Redgrave v. Ducey
Decision Date | 19 August 2021 |
Docket Number | No. CV-20-0082-CQ,CV-20-0082-CQ |
Citation | 51 Arizona Cases Digest 40,493 P.3d 878 |
Court | Arizona Supreme Court |
Parties | Marcie A. REDGRAVE, individually and on behalf of all others similarly situated, Plaintiff/Appellant, v. Doug DUCEY, Governor ; Thomas J. Betlach, in his official capacity as director of the Arizona Health Care Cost Containment System; Arizona Department of Economic Security; Arizona Division of Developmental Disabilities, Defendants/Appellees. |
Nicholas J. Enoch, Stanley Lubin, Kaitlyn A. Redfield-Ortiz (argued), Lubin & Enoch, P.C., Phoenix, Attorneys for Marcie A. Redgrave
J. Mark Ogden, Littler Mendelson, P.C., Phoenix, Attorneys for Doug Ducey; and Mark Brnovich, Arizona Attorney General, Drew C. Ensign, Deputy Solicitor General, (argued), Robert J. Makar, Assistant Attorney General, Phoenix, Attorneys for Thomas J. Betlach, Arizona Department of Economic Security, and Arizona Division of Developmental Disabilities
David L. Abney, Ahwatukee Legal Office, P.C., Phoenix; Stanley G. Feldman, Miller, Pitt, Feldman & McAnally, P.C., Tucson; and Daniel J. Adelman, Arizona Center for Law in the Public Interest, Phoenix, Attorneys for Amici Curiae Arizona Center for Law in the Public Interest and Arizona Association for Justice/Arizona Trial Lawyers Association
Edmundo P. Robaina, Robaina & Kresin PLLC, Phoenix; and Ty D. Frankel, Bonnett, Fairborn, Friedman & Balint, P.C., Phoenix, Attorneys for Amicus Curiae Kimberly Spitler
*
¶1 The United States Court of Appeals for the Ninth Circuit certified the following question to this Court: Has Arizona consented to damages liability for a state agency's violation of the minimum wage or overtime provisions of the federal Fair Labor Standards Act ("FLSA"), 29 U.S.C. §§ 206 – 207 ?
¶2 The Arizona Constitution gives the legislature the authority to waive Arizona's sovereign immunity, and the legislature has not unequivocally consented to federal damages liability. Therefore, we hold that Arizona has not consented to such liability under the FLSA.
¶3 Marcie Redgrave claims the State1 violated the FLSA by failing to pay minimum wage and overtime compensation to state-employed in-home caretakers like herself, who provide around-the-clock care to beneficiaries of the Arizona Long-Term Care System. In February 2018, Redgrave filed a putative class action complaint to that effect in Maricopa County Superior Court. The State removed the case to federal court, asserted its sovereign immunity, and moved to dismiss. After rejecting Redgrave's contentions that (1) the State waived its sovereign immunity by removing the case to federal court and (2) Arizona has waived its sovereign immunity as a matter of law, the district court dismissed Redgrave's claims. Redgrave appealed.
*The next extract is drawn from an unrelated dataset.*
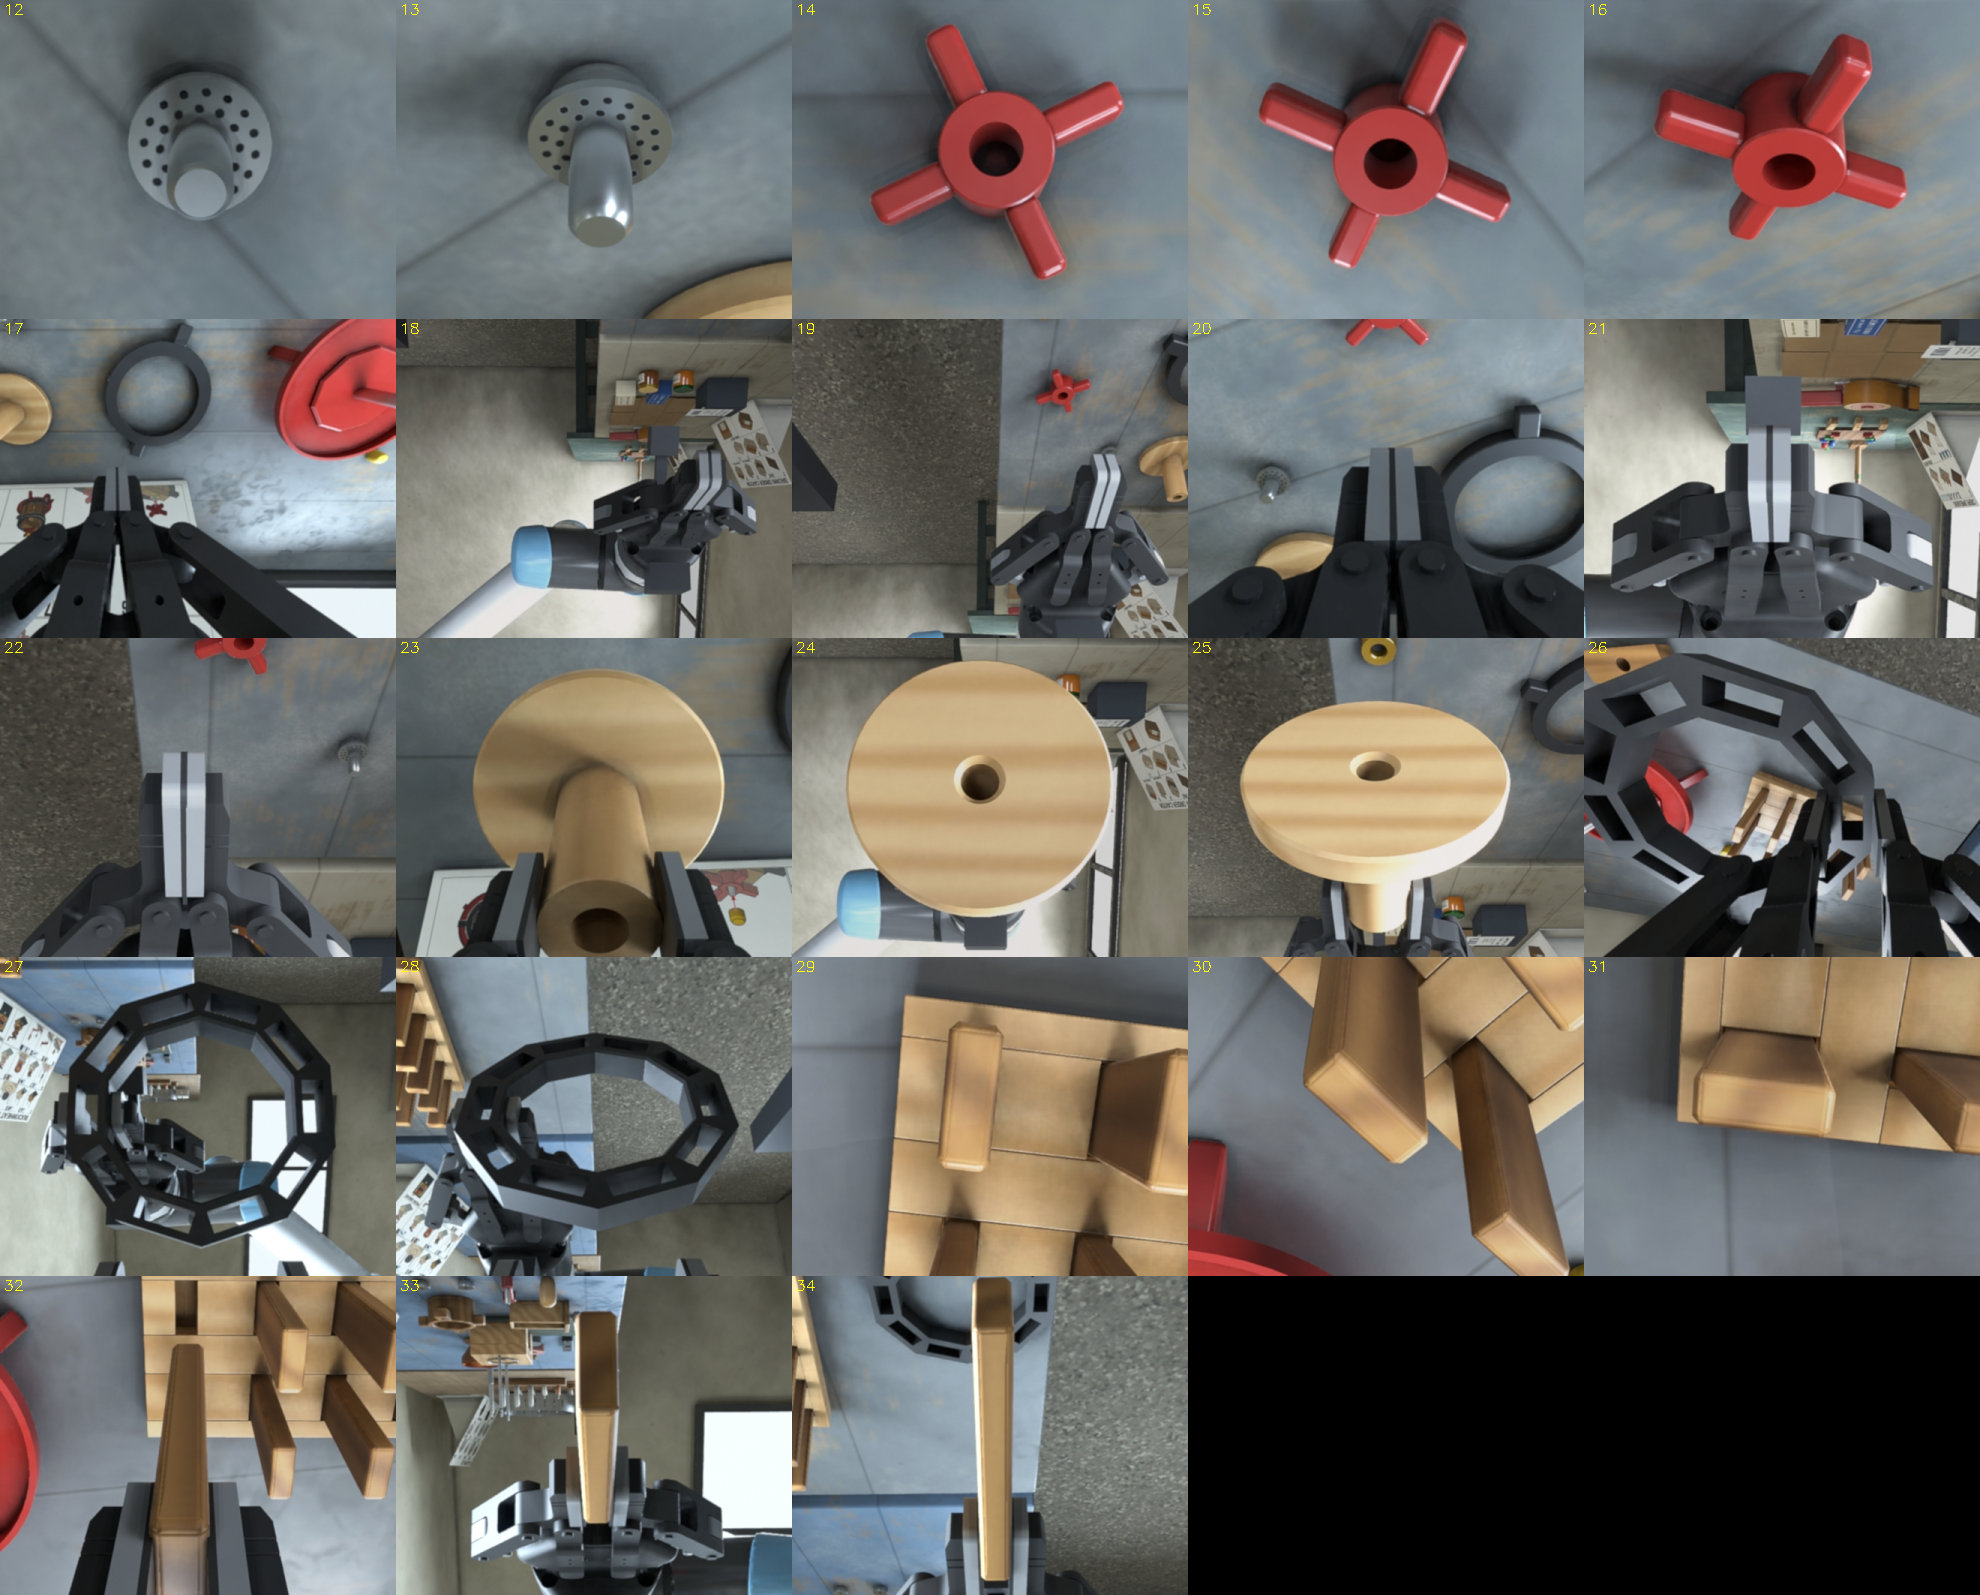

¶4 Finding no controlling Arizona precedent addressing the State's assertion of sovereign immunity to damages liability under the FLSA, the Ninth Circuit certified the above-stated question to this Court. Redgrave v. Ducey , 953 F.3d 1123, 1127–28 (9th Cir. 2020) (mem. decision).2
¶5 We agreed to answer the question, and we have jurisdiction under article 6, section 5(6) of the Arizona Constitution, A.R.S. § 12-1861, and Arizona Supreme Court Rule 27.
¶6 The Arizona Constitution provides that "[t]he legislature shall direct by law in what manner and in what courts suits may be brought against the state." Ariz. Const. art. 4, pt. 2, § 18. In so doing, it grants to the legislature "express authority ... to define those instances in which public entities and employees are entitled to immunity." Clouse ex rel. Clouse v. State , 199 Ariz. 196, 203 ¶ 25, 16 P.3d 757, 764 (2001). The issue here is whether the legislature, in exercising this power, has consented to damages liability under the FLSA. It has not.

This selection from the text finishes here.